Preloader
Binokular Hubungi Kami

Tom Lembong Berjaya di Media Sosial

Di siang hari yang cukup terik pada Jumat, 18 Juli 2025, Thomas Trikasih Lembong atau akrab disapa Tom Lembong memasuki ruang sidang Hatta Ali di Pengadilan Tindak Pidana Korupsi pada Pengadilan Negeri Jakarta Pusat. Wajahnya yang selalu tenang dengan dua lesung pipi, seolah berbanding terbalik dengan nasib yang dihadapinya. Siang itu, bersama warga yang selalu memenuhi peradilannya sejak hari pertama, nasib Tom Lembong akan ditentukan Majelis Hakim yang diketuai Dennie Arsan Fatrika.

Tom Lembong, Mantan Menteri Perdagangan dan Kepala Badan Koordinasi Penanaman Modal (BKPM) di era mantan Presiden Joko Widodo sedang menunggu vonis atas dakwaan impor gula yang dianggap merugikan negara senilai Rp 578,1 miliar. Bagi yang mengikuti proses penegakan hukum oleh Kejaksaan Agung (Kejagung) sejak akhir 2024, semua tahu penahanan Tom sarat akan kejanggalan.

Masa yang ditunggu tiba, Tom akhirnya divonis hukuman 4,5 tahun penjara plus denda Rp 750 juta karena divonis merugikan negara Rp 194 miliar, berkurang jauh dari dakwaan awal Rp 578,1 miliar. Majelis Hakim menyatakan Tom terbukti melakukan tindak pidana sesuai dengan unsur yang ada pada Pasal 2 UU Pemberantasan Tipikor Juncto Pasal 55 ayat (1) ke-1 KUHP. Perbuatan yang dimaksud yaitu dengan memberikan izin ataupun mengetahui jika impor gula dilakukan bukan oleh perusahaan BUMN. Kemudian, Tom dianggap memperkaya pihak lain, dalam hal ini perusahaan swasta yang melakukan impor gula kristal mentah (GKM).

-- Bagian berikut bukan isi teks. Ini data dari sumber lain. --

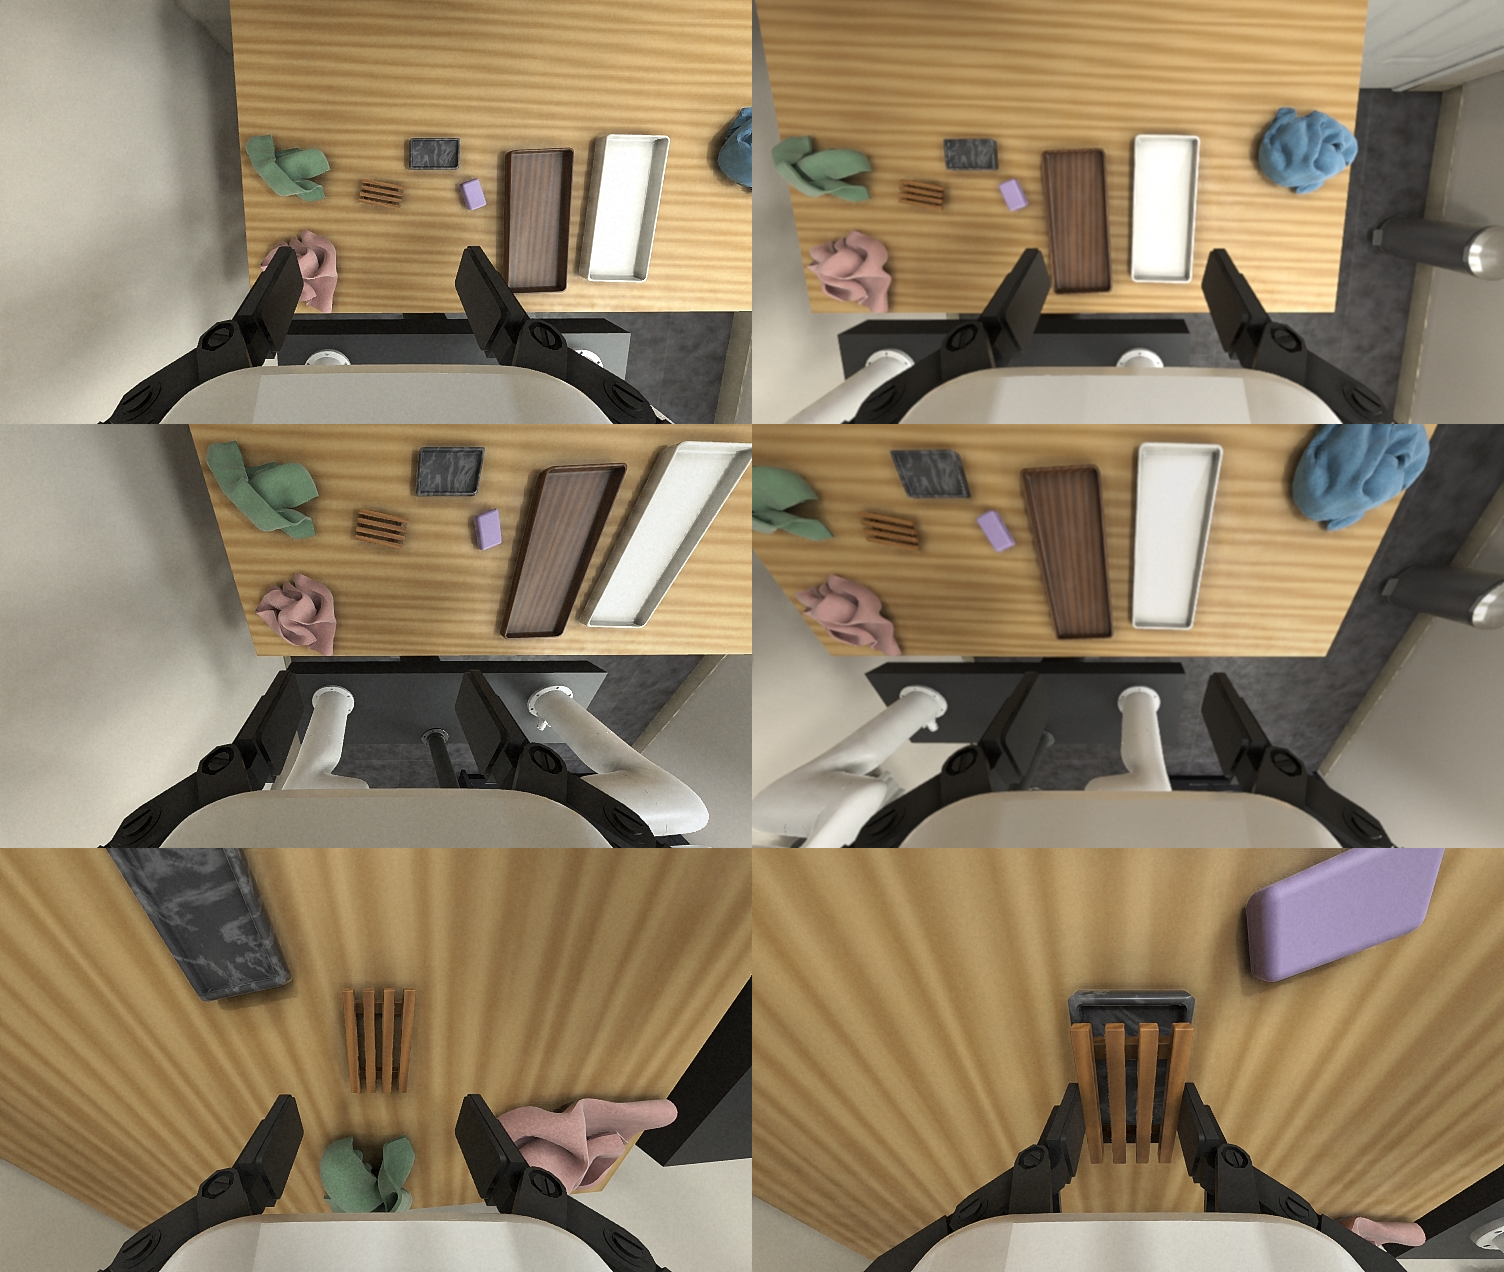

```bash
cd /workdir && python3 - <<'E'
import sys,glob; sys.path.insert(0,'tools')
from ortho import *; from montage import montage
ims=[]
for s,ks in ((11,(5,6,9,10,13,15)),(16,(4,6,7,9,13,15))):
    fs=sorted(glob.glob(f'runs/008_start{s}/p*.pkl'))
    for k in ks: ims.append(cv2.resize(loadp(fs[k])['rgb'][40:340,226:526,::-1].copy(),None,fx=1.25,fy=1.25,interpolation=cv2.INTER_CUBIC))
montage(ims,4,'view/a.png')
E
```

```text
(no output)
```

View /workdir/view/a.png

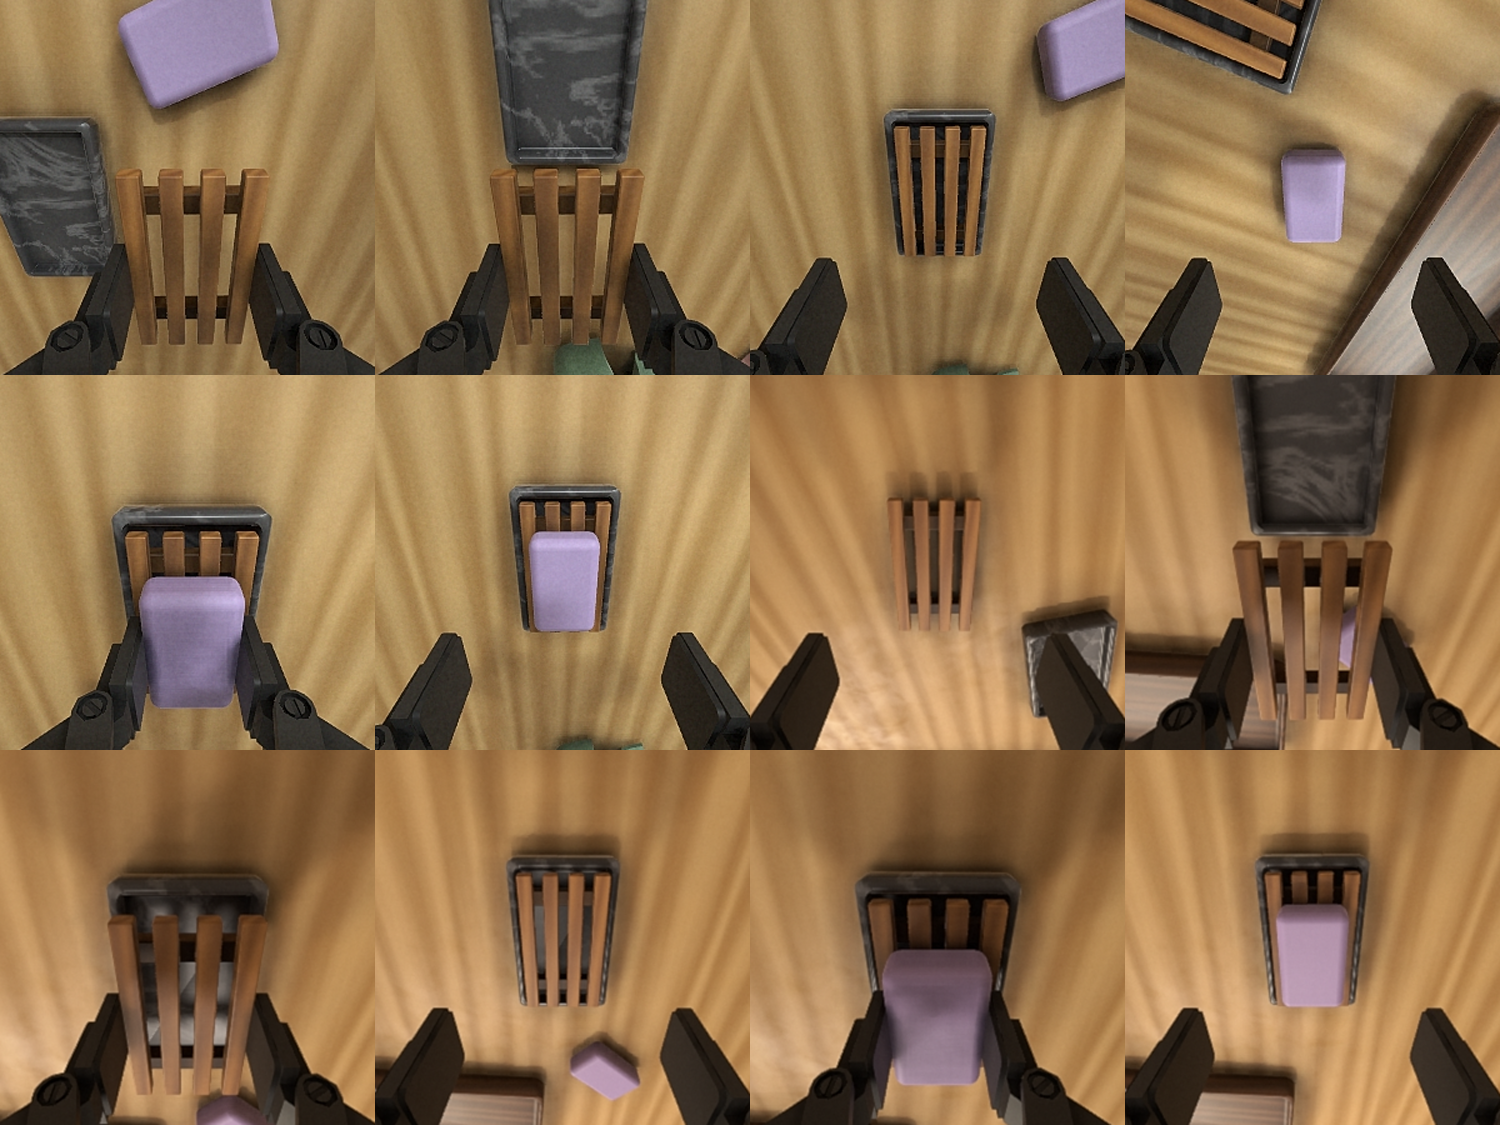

Hal yang memberatkan Tom ialah dianggap mengedepankan ekonomi kapitalis, tidak menjalankan tugas sebagai mendag secara akuntabel dan bertanggungjawab, dan mengabaikan kepentingan masyarakat sebagai konsumen akhir gula putih. Sedangkan hal meringankan adalah Tom belum pernah dihukum, tidak menikmati hasil korupsi yang dilakukan, bersikap sopan dan tidak mempersulit persidangan, serta ada uang yang dititipkan pada saat proses penyidikan ke penyidik Kejaksaan Agung.

Putusan vonis itu tentu saja janggal. Meski Tom diakui tidak menikmati hasil korupsi, Tom tetap didakwa bersalah. Bagaimana mungkin seseorang melakukan korupsi tanpa niat untuk memperkaya dirinya sendiri? Di satu sisi, hakim juga gagal membuktikan niat jahat (mens rea) Tom dalam perkara ini. Pengamat hukum Hardjuno Wiwoho, menyebut terdapat kekosongan argumentasi mendalam soal pembuktian mens rea atau niat jahat dari terdakwa.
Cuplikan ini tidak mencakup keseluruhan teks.